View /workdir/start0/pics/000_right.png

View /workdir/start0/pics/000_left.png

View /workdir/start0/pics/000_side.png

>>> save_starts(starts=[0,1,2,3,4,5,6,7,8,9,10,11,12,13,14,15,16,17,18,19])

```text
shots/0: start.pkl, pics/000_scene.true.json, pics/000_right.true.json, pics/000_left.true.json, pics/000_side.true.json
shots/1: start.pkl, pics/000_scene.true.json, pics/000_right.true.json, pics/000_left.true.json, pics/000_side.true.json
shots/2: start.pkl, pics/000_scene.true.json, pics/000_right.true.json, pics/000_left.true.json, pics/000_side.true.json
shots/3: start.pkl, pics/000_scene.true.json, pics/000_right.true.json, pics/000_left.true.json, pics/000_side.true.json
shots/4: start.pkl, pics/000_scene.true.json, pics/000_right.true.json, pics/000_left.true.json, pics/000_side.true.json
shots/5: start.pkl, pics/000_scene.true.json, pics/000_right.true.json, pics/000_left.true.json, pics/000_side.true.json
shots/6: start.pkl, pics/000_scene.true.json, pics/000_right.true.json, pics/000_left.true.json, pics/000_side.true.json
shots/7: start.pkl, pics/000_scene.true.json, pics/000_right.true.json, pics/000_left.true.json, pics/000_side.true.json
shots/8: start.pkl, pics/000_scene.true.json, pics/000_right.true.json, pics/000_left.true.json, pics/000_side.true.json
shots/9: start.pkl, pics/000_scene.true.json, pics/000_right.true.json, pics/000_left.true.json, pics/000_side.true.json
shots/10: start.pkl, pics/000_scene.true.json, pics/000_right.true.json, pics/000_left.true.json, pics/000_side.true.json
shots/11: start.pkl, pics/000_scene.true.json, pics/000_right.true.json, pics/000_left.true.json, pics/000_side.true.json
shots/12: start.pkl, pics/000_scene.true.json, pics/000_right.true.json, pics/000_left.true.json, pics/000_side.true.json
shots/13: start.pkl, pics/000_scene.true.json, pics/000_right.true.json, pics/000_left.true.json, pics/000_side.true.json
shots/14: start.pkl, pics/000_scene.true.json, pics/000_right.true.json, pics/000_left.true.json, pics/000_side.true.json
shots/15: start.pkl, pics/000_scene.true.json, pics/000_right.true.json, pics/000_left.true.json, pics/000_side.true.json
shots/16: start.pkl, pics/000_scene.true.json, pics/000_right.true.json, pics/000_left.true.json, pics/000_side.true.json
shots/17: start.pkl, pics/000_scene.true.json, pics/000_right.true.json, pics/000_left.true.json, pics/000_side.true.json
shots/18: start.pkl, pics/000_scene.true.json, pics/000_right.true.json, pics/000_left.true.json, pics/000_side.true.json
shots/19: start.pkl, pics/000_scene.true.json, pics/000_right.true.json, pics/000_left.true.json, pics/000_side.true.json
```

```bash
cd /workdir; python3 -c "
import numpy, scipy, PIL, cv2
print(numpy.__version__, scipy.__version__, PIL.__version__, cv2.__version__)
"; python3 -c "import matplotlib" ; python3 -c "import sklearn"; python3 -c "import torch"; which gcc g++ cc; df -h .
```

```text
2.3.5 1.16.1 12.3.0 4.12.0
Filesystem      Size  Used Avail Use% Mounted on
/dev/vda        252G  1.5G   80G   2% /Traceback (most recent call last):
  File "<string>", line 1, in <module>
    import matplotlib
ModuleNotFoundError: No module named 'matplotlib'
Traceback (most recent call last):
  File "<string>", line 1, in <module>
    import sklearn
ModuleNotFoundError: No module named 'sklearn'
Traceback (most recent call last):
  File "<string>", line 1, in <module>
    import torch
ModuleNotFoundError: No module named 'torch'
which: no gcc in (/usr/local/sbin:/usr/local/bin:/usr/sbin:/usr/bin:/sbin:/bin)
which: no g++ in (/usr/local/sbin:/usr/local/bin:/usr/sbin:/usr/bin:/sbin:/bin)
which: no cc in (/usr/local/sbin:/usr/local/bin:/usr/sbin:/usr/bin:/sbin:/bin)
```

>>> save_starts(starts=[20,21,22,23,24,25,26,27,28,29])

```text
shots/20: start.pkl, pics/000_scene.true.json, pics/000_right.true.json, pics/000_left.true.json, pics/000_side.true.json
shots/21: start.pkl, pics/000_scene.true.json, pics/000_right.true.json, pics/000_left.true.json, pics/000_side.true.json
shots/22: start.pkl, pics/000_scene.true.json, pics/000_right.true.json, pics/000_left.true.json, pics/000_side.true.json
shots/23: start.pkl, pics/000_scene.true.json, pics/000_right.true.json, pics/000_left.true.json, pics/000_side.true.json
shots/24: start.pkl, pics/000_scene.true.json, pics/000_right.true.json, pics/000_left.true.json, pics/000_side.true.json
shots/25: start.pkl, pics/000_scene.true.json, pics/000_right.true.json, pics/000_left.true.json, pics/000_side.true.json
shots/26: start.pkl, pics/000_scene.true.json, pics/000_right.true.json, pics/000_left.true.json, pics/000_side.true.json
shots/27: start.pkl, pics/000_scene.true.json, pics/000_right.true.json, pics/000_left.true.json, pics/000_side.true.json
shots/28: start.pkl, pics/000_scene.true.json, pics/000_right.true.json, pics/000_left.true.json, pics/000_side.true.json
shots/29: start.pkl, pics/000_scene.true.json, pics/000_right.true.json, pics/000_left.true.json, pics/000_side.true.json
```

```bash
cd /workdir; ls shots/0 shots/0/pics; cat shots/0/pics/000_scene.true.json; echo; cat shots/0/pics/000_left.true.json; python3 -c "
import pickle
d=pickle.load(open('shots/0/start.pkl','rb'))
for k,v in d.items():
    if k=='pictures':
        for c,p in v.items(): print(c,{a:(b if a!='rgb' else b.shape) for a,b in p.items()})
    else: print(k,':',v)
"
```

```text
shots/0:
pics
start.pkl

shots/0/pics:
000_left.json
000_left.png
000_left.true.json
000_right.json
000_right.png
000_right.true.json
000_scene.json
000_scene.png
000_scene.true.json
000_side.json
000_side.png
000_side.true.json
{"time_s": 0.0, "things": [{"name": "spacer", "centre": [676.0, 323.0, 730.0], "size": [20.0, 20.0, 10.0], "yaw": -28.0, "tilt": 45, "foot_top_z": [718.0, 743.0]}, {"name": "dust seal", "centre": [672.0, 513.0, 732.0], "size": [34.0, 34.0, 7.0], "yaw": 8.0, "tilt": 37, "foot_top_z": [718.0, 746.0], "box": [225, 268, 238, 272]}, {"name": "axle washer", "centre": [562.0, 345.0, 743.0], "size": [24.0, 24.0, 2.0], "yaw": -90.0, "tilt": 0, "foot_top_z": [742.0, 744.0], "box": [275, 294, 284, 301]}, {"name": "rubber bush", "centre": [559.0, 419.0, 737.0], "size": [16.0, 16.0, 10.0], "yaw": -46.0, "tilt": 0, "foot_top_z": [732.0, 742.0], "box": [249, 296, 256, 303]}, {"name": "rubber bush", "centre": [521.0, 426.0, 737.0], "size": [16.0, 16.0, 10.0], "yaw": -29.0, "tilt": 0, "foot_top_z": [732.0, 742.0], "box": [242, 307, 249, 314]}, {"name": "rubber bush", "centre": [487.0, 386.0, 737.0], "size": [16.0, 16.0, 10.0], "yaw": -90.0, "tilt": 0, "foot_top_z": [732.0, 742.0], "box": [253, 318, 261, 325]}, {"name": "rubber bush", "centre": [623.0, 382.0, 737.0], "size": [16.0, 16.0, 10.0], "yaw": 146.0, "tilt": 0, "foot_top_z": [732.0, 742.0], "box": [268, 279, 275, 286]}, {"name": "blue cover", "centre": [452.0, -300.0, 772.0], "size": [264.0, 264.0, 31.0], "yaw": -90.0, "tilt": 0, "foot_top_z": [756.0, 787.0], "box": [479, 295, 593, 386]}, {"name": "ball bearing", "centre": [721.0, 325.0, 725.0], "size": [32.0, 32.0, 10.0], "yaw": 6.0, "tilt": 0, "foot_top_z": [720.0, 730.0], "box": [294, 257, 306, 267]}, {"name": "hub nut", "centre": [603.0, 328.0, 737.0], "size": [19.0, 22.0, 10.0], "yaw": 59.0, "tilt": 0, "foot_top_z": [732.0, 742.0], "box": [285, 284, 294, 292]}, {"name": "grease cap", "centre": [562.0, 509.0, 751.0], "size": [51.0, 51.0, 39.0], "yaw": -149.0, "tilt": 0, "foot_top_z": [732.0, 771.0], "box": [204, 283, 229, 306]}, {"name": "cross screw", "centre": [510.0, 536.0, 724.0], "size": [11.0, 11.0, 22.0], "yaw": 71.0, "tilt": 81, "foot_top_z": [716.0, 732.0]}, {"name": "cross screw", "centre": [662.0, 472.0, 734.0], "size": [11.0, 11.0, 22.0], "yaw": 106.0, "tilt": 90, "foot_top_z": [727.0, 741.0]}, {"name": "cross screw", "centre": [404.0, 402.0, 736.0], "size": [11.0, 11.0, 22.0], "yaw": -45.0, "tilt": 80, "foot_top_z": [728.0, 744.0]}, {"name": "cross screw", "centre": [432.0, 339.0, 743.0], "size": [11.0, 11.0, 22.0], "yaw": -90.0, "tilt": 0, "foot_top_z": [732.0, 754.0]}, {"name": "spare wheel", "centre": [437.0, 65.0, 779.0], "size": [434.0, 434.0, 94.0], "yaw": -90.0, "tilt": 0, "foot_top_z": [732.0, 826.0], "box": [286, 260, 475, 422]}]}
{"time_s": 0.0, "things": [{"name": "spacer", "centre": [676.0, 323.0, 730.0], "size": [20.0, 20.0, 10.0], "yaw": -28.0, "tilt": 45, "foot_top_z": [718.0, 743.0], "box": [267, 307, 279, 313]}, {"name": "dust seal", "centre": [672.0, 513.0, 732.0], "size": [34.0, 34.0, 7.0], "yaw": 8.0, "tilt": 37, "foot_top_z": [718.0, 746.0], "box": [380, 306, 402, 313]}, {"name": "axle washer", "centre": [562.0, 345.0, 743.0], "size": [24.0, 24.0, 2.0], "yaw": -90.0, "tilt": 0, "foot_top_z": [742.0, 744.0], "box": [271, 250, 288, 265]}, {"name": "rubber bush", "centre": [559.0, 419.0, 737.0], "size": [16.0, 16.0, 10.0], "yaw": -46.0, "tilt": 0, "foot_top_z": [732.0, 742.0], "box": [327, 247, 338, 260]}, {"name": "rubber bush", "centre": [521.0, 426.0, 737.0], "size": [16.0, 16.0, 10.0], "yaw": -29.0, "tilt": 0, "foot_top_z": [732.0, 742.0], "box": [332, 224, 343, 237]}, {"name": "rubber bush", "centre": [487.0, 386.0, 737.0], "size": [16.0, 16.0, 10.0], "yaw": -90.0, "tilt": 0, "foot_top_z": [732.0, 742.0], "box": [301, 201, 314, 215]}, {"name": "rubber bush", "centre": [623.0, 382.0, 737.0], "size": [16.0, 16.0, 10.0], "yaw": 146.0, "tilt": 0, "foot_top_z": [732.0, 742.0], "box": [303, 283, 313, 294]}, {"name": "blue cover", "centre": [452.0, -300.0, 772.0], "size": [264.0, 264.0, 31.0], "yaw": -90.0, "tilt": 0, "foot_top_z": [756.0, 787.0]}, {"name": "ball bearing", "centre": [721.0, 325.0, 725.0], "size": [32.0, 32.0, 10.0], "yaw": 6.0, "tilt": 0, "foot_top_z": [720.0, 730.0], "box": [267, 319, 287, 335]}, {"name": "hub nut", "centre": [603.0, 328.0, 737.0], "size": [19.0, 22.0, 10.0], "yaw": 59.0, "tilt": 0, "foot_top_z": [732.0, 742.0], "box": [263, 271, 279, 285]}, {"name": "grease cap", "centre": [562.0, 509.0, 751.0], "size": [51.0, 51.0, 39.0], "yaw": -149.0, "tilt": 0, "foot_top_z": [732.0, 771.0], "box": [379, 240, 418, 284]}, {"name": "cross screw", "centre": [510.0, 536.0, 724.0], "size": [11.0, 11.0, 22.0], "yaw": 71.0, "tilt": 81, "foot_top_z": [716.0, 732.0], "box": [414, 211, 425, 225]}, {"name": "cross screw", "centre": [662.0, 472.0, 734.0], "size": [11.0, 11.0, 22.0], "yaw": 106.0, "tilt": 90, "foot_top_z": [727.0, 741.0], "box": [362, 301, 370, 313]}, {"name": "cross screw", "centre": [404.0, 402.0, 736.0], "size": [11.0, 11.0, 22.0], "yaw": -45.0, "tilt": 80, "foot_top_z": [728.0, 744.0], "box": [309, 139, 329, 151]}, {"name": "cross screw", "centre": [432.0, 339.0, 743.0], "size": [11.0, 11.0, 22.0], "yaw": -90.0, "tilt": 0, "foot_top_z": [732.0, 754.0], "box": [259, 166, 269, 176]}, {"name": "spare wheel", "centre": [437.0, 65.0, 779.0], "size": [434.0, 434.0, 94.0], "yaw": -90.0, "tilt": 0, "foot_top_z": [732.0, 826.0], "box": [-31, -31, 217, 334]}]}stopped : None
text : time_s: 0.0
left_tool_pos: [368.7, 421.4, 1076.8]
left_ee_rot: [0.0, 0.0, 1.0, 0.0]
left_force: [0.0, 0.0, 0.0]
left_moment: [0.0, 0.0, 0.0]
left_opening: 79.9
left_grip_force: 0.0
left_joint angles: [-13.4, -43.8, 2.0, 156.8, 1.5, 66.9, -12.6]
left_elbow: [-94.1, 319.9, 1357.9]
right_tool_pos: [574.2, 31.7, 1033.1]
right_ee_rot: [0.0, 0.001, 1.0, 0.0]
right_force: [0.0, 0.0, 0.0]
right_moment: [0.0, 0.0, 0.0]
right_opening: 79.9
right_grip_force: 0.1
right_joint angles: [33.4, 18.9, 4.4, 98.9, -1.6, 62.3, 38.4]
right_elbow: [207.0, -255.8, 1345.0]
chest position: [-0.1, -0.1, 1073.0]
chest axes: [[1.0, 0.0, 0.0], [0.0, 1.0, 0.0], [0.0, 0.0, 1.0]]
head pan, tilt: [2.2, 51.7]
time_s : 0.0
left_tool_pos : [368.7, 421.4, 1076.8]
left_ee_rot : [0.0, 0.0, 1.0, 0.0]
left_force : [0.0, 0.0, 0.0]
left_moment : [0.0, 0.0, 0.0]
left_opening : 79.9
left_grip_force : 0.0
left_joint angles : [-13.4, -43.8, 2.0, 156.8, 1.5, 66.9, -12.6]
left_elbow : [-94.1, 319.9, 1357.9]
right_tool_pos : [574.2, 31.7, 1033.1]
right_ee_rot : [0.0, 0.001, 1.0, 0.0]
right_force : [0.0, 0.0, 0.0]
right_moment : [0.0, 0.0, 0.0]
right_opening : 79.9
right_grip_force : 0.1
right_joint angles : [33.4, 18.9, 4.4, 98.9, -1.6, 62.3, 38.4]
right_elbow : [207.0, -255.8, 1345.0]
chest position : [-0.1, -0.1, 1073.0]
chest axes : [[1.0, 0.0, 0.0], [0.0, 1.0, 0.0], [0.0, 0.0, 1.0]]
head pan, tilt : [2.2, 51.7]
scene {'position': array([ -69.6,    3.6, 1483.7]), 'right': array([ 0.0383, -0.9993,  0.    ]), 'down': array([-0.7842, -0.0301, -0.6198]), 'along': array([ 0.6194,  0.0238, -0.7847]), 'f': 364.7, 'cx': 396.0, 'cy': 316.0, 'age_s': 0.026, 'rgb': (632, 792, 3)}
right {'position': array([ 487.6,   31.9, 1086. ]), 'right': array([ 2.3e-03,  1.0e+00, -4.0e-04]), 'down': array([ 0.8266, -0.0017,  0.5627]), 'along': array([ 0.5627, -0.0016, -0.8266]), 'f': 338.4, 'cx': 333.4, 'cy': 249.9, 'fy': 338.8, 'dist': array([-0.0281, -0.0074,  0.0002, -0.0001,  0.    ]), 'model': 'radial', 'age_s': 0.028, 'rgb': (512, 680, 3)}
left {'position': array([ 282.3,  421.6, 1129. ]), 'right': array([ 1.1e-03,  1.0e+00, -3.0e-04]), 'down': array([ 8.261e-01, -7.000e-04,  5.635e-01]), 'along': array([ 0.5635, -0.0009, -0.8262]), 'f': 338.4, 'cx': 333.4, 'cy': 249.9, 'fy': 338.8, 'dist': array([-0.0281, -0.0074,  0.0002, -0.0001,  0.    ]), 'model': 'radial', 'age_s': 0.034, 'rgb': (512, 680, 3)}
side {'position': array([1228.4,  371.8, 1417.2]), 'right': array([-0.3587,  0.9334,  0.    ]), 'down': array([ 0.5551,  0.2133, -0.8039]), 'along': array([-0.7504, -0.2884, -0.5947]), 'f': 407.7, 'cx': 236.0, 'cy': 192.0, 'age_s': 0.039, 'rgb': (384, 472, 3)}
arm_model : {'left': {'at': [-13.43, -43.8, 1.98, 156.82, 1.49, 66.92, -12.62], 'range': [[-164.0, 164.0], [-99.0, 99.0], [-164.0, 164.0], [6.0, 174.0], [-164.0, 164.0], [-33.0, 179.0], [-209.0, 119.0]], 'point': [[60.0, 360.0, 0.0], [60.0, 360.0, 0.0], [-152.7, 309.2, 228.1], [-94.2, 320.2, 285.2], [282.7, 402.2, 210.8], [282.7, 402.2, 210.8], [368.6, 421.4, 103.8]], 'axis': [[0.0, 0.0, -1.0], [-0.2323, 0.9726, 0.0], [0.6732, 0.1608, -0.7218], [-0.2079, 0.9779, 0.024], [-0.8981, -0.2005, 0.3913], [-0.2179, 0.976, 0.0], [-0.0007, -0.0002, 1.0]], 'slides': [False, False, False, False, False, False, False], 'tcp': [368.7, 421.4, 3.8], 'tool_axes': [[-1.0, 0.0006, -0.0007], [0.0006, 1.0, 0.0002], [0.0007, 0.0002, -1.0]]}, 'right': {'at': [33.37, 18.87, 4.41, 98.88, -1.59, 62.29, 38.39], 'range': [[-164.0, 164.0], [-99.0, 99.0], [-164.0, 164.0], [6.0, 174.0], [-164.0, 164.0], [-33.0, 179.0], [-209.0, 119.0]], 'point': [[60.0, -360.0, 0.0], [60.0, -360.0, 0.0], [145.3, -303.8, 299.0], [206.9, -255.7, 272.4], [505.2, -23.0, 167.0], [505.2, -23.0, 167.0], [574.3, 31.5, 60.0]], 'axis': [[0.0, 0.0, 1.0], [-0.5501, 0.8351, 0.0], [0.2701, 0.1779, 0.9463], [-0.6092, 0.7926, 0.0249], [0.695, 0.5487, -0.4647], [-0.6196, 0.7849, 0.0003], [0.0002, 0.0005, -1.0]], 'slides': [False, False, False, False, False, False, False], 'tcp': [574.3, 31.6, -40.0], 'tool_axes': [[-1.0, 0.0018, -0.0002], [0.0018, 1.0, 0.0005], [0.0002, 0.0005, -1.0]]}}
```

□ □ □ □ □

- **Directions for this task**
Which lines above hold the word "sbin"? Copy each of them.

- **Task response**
which: no gcc in (/usr/local/sbin:/usr/local/bin:/usr/sbin:/usr/bin:/sbin:/bin)
which: no g++ in (/usr/local/sbin:/usr/local/bin:/usr/sbin:/usr/bin:/sbin:/bin)
which: no cc in (/usr/local/sbin:/usr/local/bin:/usr/sbin:/usr/bin:/sbin:/bin)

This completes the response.